Kudos to the Center on Reinventing Public Education for its new report, which sheds much needed light on a critical yet rarely addressed element of charter schools’ sustainability: school leader succession planning. Leader turnover in charters is high—71 percent over five years. Yet less than a quarter of schools surveyed here had substantive succession plans in place—a necessity for allaying potential leadership crises. While the author acknowledges that many charters face myriad daily issues that stretch their leaders in multiple directions, the uniqueness of each school’s mission necessitates finding a qualified, like-minded leader. When formulating succession plans, charter school boards should address the school’s mission, strengths, and weaknesses and account for emergency and longer term circumstances.
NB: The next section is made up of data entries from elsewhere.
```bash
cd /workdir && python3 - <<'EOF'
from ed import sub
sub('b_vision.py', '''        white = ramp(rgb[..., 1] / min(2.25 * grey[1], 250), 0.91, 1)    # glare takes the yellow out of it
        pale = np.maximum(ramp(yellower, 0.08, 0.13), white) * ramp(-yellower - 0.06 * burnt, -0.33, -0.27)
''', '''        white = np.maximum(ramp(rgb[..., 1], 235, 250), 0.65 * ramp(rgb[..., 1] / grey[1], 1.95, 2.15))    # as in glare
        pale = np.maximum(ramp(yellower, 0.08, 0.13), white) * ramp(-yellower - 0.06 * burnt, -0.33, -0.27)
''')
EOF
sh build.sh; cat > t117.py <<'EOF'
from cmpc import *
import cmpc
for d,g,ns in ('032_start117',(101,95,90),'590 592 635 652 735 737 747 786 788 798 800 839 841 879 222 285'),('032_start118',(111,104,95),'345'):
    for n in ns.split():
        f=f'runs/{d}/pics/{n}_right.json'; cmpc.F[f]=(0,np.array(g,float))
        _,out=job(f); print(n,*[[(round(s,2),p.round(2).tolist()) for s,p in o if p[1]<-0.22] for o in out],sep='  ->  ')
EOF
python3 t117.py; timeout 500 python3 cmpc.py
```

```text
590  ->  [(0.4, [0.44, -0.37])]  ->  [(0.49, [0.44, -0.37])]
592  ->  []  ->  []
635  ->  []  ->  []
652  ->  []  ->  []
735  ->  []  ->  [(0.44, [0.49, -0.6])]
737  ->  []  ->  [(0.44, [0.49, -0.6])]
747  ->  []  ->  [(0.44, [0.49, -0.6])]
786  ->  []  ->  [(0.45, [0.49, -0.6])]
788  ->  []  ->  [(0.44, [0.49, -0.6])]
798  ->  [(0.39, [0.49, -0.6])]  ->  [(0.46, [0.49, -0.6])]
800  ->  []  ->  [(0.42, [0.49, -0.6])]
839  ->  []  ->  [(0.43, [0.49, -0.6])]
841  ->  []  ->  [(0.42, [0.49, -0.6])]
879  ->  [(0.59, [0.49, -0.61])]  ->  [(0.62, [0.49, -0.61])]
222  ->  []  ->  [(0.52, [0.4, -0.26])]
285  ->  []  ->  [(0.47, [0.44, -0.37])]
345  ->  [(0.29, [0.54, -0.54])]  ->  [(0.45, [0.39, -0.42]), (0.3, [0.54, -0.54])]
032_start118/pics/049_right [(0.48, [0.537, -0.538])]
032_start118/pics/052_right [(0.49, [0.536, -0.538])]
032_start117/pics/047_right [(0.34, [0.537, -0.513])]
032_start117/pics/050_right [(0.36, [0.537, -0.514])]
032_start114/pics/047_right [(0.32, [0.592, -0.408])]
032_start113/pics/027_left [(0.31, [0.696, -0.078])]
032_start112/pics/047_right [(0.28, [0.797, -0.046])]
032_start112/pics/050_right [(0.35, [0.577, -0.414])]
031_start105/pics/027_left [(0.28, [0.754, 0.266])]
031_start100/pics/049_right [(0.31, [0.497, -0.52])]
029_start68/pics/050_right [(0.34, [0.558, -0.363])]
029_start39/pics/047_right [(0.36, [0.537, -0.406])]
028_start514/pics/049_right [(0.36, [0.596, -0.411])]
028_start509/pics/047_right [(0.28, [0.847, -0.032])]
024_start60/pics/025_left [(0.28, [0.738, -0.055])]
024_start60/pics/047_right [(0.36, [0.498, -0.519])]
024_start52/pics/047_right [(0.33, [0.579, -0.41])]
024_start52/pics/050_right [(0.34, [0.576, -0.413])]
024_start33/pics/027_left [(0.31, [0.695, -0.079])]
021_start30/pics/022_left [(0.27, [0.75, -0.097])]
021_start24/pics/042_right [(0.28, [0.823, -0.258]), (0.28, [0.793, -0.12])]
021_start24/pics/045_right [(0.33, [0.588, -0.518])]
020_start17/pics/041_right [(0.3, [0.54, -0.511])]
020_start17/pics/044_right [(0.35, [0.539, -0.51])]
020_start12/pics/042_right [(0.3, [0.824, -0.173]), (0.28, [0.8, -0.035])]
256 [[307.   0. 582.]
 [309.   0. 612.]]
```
Most importantly, though, all stakeholders, from the school leader to the authorizer, should be engaged in honest discussion and held responsible for their share of the process. This report is a must read for charter practitioners of every sort.
Christine Campbell, “You’re Leaving? Succession and Sustainability in Charter Schools” (Seattle, WA: National Charter School Research Project, Center on Reinventing Public Education, November 2010).